Director Tom Six says it's a comment on fascism and the second world war - with the nationalities, language barrier, and of course pointless Nazi experiments. That makes sense, but it's not terribly deep.



The Human Centipede is actually a very silly film. The touted '100% medical accuracy' is bunk, the plot isn't nearly as much as a breakaway from tired horror cliches as the director likes to claim, as satire I think it's shallow and as horror it's neither disgusting nor disquieting.

David Cronenberg created much more unease in Shivers with a less obviously revolting premise, and if you like politics with your horror, Clive Barker probably does it better.



There were a few ideas I found interesting about the movie, though.

Most mad scientists in movies have some psychological reason for their actions, even if it's just curiosity. But Heiter has no motive that adds up. If he just wants a new three-dog, why doesn't he get more dogs? If he's just a sadist, why is he indifferent to death and irritated by signs of suffering? If the centipede is a proof-of-concept project, what does he hope to develop it into - besides the equally pointless twelve-person centipede promised in the (now completed) second film?

It's been called torture porn, but there's a difference. 24 was torture porn, as were the Saw movies, but in these cases we're supposed to root for the torturer - which is one reason they're so worthless. Here the sympathy is all with the victims, and their fightback.

The film's effective lead is Katsuro - he's the only main character to consistently fight against Heiter, and he's the only one to get a big speech. But he's introduced late and dies early. Plus, he speaks only Japanese - while the girls speak only English and Heiter English and German.



When the centipede escapes, Katsuro stabs Heiter in the leg with a scalpel, meaning Heiter is rendered unable to walk, only crawl - just like his creation. He's now a monopede.
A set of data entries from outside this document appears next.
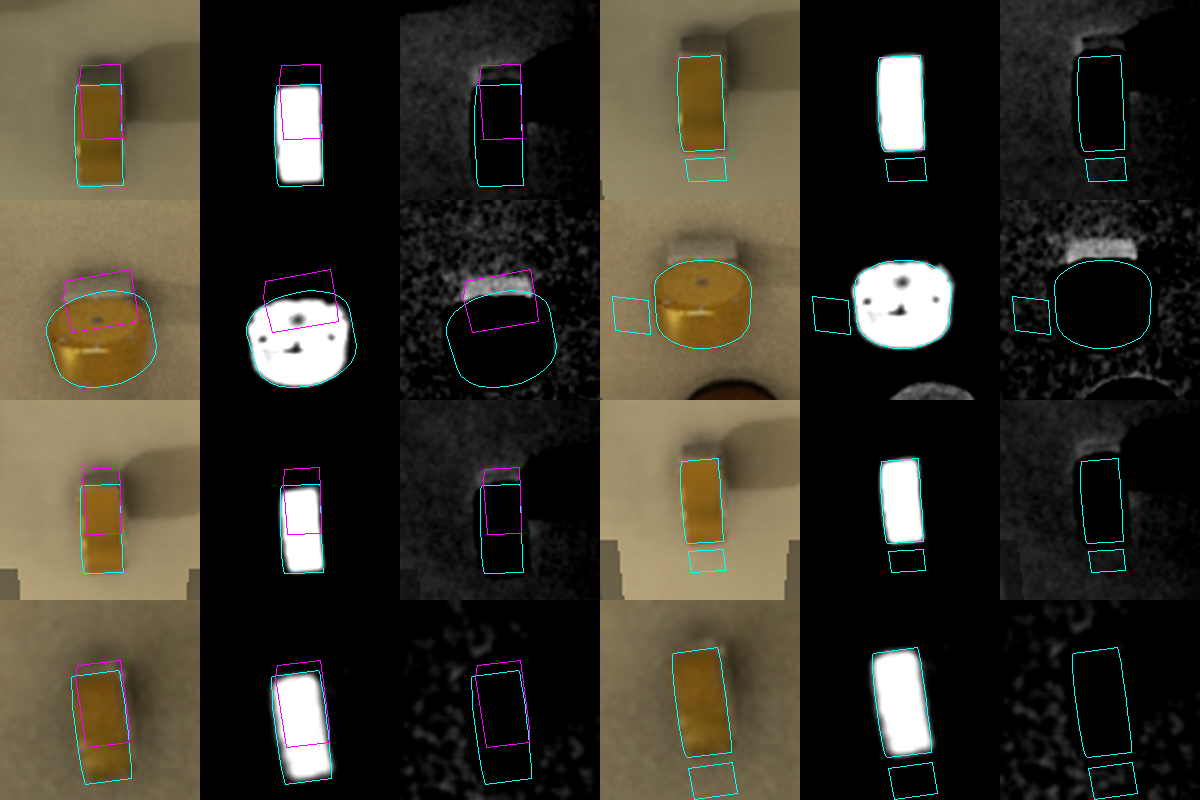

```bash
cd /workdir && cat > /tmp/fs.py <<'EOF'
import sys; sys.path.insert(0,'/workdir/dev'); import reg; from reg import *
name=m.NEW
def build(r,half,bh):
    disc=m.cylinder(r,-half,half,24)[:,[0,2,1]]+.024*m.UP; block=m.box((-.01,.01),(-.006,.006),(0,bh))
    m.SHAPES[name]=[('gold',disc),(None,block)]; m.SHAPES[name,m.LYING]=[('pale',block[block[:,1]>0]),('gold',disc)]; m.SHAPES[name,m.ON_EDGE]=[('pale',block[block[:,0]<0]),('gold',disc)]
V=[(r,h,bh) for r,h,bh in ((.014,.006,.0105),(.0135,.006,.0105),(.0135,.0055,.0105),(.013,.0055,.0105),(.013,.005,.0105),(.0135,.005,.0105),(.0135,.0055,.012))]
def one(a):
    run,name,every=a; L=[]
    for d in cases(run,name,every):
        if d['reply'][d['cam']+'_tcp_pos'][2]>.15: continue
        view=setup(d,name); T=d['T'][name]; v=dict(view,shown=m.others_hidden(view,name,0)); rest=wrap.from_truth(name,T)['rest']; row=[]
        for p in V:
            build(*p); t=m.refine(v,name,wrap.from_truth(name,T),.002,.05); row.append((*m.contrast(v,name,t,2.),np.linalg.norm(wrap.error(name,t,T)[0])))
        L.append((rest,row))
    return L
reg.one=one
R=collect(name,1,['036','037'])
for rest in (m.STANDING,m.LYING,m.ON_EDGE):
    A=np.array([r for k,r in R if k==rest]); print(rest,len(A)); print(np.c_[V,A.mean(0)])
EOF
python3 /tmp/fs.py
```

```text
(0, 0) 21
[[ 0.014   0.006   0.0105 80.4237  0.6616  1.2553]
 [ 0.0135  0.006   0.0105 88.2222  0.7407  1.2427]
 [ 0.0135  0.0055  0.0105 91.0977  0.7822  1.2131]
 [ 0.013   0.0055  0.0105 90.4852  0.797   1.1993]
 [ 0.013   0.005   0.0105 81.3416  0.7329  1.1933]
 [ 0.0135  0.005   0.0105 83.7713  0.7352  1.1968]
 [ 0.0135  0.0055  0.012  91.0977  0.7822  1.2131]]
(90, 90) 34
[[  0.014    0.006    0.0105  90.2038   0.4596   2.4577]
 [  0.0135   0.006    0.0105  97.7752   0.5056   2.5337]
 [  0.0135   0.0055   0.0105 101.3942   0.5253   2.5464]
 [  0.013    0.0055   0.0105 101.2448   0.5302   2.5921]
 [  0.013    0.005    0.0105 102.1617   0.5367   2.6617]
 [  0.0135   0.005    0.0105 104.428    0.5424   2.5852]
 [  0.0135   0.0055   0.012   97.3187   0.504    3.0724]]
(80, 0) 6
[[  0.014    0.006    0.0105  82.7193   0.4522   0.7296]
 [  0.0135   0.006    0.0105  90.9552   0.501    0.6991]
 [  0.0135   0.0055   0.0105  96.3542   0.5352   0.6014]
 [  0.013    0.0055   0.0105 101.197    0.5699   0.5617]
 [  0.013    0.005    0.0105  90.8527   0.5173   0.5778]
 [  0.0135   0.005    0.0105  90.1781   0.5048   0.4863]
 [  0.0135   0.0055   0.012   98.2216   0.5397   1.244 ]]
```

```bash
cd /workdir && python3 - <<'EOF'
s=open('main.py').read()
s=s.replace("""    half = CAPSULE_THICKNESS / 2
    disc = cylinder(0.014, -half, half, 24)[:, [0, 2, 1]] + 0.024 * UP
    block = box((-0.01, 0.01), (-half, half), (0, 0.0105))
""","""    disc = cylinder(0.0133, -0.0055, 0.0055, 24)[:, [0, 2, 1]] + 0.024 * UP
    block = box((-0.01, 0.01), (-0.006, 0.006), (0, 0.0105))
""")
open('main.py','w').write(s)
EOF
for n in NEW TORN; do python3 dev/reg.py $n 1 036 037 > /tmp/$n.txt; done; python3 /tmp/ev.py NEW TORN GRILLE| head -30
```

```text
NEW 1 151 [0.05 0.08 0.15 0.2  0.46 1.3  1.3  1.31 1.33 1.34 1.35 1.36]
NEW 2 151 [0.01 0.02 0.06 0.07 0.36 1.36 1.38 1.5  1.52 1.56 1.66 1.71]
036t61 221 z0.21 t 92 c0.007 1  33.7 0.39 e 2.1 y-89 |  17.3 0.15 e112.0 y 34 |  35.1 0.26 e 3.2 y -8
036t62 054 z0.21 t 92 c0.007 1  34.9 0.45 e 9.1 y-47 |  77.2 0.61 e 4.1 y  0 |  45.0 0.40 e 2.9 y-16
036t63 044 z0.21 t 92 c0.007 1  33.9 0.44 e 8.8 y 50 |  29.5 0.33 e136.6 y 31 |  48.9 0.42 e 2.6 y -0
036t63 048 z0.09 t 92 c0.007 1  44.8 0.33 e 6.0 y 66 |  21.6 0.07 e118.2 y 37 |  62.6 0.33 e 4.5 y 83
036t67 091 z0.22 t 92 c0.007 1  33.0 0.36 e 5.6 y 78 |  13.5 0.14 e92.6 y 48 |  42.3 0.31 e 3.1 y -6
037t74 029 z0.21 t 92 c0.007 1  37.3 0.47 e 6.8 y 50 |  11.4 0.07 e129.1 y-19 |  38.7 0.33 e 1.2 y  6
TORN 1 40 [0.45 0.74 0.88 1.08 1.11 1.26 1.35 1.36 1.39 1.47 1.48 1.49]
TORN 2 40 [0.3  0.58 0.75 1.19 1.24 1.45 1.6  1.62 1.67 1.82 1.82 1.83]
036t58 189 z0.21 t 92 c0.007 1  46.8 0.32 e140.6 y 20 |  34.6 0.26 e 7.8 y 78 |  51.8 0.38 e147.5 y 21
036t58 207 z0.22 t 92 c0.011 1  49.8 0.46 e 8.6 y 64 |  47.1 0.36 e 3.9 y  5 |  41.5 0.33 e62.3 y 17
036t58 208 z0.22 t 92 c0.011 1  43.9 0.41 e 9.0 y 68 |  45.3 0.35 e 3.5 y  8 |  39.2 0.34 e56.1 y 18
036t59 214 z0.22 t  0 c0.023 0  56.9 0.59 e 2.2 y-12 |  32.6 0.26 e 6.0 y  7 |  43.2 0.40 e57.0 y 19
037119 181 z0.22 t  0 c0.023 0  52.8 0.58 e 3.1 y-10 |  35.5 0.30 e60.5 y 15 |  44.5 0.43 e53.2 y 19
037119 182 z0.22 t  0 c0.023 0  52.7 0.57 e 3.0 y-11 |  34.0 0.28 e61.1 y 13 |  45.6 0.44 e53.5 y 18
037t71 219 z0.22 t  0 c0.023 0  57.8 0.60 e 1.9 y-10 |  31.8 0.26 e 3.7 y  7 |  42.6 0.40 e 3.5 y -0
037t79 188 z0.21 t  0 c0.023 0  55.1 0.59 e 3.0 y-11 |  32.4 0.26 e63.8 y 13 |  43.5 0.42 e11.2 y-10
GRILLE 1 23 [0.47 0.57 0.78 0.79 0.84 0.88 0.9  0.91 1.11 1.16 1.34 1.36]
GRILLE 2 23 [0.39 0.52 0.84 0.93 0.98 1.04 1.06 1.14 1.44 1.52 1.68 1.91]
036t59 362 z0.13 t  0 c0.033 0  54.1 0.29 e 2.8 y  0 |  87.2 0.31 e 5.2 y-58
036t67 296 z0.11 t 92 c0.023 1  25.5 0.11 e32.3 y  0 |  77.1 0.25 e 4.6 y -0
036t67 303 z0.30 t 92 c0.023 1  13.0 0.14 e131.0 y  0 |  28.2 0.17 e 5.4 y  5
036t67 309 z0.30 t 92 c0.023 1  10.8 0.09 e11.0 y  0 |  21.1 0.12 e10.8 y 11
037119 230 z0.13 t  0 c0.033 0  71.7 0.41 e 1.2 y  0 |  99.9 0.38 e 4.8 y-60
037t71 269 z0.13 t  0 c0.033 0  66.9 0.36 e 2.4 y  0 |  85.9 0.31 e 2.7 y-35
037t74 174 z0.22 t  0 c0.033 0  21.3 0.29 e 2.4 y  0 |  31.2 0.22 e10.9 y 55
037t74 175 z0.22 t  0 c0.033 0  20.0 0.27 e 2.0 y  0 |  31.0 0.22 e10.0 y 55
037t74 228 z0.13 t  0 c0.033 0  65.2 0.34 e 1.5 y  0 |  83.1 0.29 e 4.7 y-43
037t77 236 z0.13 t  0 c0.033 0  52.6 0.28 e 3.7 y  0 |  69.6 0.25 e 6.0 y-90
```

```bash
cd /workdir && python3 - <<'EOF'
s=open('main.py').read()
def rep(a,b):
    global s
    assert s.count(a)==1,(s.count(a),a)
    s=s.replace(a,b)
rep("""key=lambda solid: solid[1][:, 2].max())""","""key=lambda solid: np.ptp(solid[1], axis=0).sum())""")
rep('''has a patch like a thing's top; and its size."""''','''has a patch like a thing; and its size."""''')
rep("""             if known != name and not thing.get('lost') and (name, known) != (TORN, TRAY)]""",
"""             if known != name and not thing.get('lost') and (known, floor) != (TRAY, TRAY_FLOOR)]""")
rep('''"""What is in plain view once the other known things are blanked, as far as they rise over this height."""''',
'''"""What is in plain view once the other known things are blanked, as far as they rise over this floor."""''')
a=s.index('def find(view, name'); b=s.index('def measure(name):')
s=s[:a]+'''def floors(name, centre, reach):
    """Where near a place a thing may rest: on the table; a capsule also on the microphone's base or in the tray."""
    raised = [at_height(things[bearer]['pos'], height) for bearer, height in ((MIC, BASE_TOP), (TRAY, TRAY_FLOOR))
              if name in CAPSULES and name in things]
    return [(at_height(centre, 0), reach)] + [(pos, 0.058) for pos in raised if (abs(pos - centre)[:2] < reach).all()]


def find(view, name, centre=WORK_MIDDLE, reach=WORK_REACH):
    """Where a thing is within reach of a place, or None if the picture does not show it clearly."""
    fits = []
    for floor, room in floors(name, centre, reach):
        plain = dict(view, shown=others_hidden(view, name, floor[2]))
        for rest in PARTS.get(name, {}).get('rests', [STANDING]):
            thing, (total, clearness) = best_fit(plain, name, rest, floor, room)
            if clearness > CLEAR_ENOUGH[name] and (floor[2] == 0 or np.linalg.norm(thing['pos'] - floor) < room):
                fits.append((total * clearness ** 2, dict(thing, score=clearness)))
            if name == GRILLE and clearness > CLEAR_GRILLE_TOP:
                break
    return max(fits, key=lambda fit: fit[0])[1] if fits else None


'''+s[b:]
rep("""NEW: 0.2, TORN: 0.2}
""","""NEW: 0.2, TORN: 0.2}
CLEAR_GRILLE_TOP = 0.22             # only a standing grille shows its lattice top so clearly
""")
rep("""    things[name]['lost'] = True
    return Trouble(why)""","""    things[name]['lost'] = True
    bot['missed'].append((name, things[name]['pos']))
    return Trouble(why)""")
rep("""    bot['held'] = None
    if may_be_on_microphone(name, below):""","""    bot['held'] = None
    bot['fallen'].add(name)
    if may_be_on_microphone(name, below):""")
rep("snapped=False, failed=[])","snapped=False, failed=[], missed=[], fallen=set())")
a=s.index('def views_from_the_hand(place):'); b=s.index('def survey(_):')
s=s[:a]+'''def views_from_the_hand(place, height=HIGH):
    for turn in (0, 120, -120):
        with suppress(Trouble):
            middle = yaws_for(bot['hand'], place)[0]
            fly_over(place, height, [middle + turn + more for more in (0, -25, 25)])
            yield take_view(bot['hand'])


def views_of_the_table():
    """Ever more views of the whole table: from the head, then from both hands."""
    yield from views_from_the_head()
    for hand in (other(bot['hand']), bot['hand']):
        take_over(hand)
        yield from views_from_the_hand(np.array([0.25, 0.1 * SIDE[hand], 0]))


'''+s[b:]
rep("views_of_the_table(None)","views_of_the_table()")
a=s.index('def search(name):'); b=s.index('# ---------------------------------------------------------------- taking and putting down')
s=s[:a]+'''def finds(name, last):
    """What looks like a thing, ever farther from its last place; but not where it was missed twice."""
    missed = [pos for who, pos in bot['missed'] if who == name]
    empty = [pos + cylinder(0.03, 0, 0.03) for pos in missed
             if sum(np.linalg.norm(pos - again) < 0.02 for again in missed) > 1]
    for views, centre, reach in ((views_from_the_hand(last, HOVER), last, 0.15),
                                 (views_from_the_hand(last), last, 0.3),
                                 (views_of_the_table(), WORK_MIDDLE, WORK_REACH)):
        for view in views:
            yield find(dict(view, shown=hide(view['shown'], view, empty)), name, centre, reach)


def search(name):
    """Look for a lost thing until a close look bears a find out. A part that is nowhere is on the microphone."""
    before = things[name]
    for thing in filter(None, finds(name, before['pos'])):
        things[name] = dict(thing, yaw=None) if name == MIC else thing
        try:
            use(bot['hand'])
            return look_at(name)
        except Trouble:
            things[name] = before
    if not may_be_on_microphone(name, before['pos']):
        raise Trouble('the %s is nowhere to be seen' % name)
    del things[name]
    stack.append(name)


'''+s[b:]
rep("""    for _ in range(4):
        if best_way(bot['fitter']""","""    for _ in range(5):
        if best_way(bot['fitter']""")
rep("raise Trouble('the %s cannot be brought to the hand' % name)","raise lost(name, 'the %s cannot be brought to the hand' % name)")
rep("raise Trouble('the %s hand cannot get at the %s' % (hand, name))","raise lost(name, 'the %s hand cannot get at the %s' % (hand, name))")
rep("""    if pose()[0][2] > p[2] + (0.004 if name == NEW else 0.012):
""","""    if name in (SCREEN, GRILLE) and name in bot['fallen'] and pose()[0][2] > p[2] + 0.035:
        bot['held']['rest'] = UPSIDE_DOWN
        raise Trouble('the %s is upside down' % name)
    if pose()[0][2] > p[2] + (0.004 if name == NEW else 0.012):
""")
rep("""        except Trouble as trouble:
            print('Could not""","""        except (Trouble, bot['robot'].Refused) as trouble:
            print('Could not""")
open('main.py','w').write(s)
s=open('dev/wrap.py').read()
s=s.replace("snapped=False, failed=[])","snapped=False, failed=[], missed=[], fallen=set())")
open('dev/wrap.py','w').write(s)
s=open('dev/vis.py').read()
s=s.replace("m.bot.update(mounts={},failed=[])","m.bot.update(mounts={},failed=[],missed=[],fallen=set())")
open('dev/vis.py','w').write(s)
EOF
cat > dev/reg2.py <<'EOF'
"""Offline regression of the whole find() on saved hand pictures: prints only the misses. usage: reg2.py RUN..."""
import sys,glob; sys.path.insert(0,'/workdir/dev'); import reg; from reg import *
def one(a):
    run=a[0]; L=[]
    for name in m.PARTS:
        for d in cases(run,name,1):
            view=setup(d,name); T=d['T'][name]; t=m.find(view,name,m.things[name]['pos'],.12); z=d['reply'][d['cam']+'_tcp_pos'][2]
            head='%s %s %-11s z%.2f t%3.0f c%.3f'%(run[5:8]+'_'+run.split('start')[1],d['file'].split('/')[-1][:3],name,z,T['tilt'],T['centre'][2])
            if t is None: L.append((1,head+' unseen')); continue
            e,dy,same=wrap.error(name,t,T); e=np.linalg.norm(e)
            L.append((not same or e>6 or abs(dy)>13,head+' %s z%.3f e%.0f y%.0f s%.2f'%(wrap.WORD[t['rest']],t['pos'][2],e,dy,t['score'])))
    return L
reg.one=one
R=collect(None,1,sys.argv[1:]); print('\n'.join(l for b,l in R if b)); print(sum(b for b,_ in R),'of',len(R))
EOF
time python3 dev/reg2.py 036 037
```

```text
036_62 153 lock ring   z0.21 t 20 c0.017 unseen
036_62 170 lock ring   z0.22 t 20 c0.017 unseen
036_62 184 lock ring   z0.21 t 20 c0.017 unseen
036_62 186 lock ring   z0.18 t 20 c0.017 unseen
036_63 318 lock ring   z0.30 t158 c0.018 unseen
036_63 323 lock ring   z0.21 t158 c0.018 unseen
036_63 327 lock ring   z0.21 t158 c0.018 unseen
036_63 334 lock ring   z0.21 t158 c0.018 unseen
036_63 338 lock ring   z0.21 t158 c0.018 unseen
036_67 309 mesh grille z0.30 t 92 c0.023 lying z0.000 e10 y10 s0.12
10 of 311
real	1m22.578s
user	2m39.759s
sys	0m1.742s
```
The girl's only shows of affection come when they're holding hands in tearful comfort after the joining.

Katsuro may have the mouth (in the sense of both shouting defiance and eating) but Lindsay has the brain of the composite creature. In the escape, it's mostly her who has the ideas, which she communicates by pointing. There's an obvious parable about communication and co-operation there if you want it.



So that's what I think is the kind of movie this is. A loose collection of interesting ideas and nice filmic touches, held together by nothing more than...being stitched together in a row.